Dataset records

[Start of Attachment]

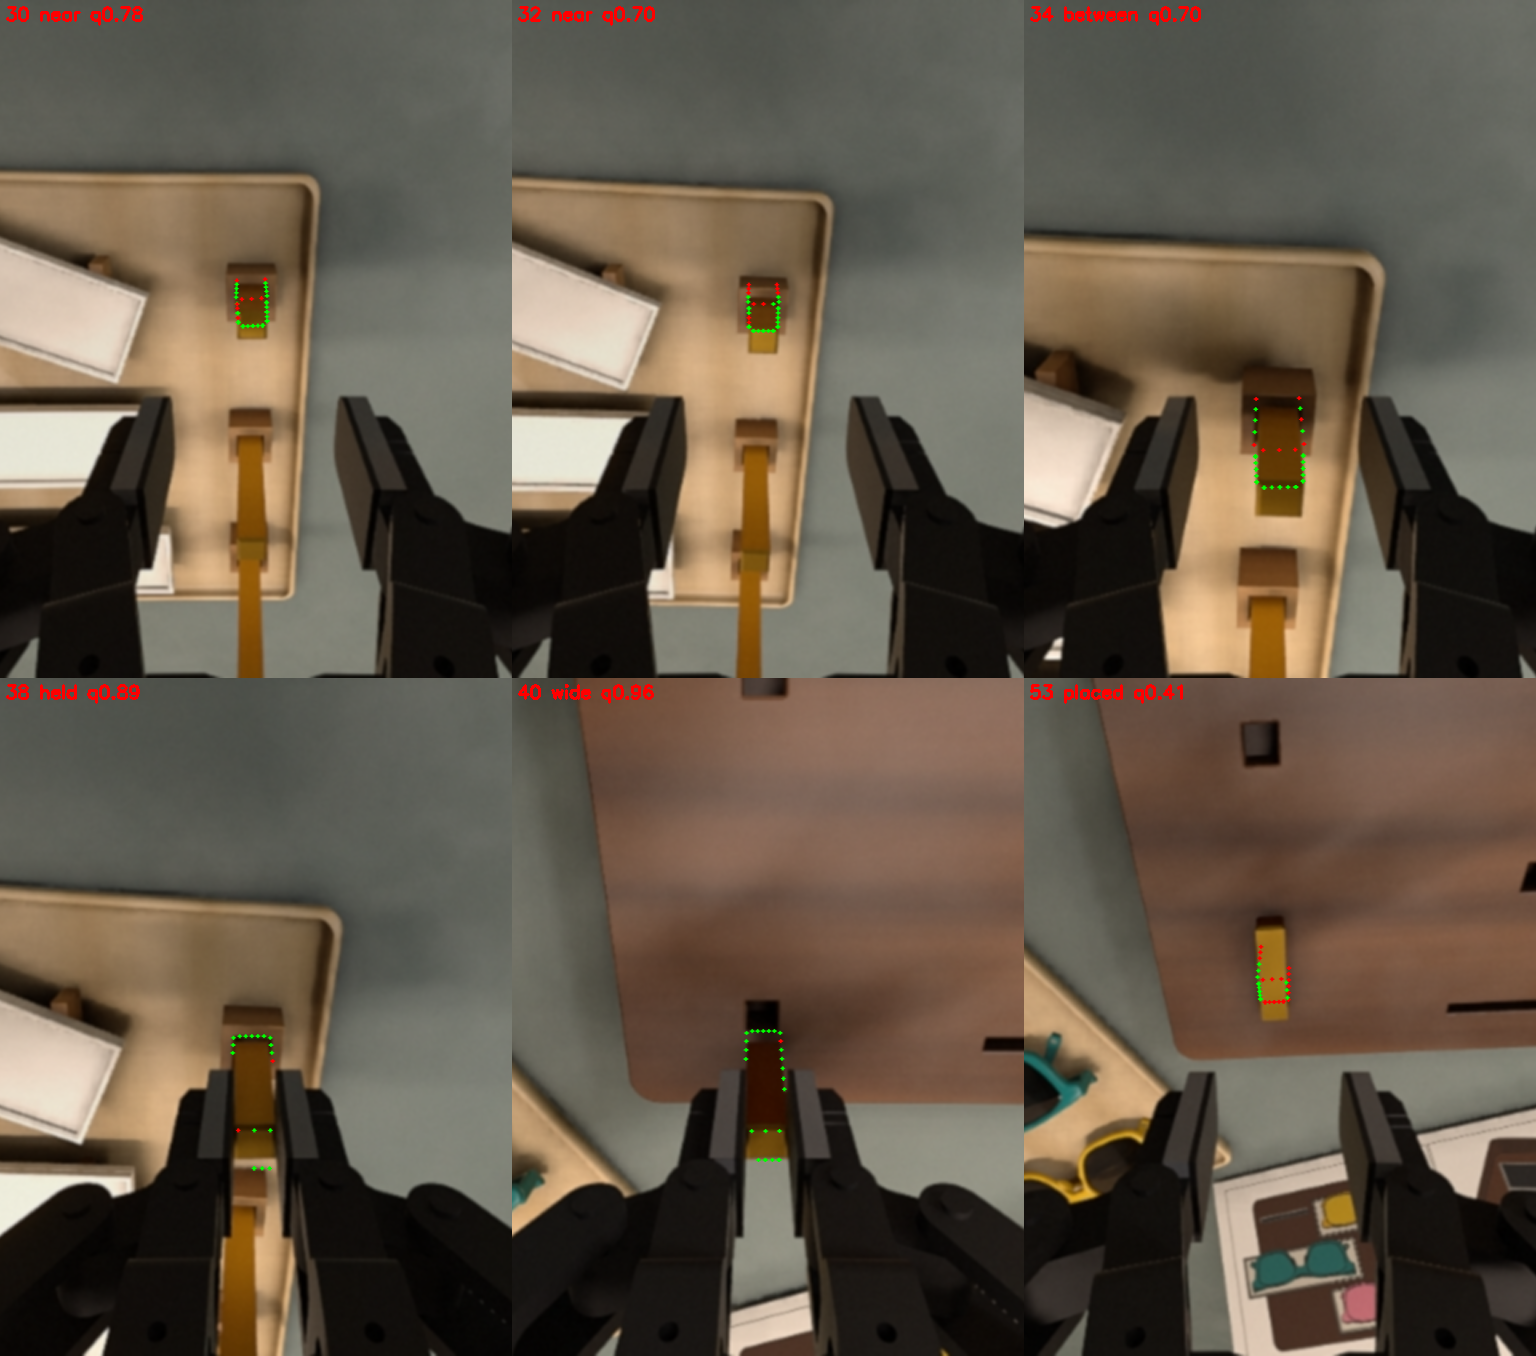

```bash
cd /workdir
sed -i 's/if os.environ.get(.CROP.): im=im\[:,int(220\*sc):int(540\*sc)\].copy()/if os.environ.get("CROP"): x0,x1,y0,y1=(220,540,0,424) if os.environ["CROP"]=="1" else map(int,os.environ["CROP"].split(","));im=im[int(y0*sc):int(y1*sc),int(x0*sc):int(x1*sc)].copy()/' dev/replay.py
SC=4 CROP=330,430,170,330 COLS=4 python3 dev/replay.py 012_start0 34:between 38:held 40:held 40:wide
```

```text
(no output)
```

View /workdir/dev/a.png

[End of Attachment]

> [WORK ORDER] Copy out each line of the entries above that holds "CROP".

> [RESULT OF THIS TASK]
sed -i 's/if os.environ.get(.CROP.): im=im\[:,int(220\*sc):int(540\*sc)\].copy()/if os.environ.get("CROP"): x0,x1,y0,y1=(220,540,0,424) if os.environ["CROP"]=="1" else map(int,os.environ["CROP"].split(","));im=im[int(y0*sc):int(y1*sc),int(x0*sc):int(x1*sc)].copy()/' dev/replay.py
SC=4 CROP=330,430,170,330 COLS=4 python3 dev/replay.py 012_start0 34:between 38:held 40:held 40:wide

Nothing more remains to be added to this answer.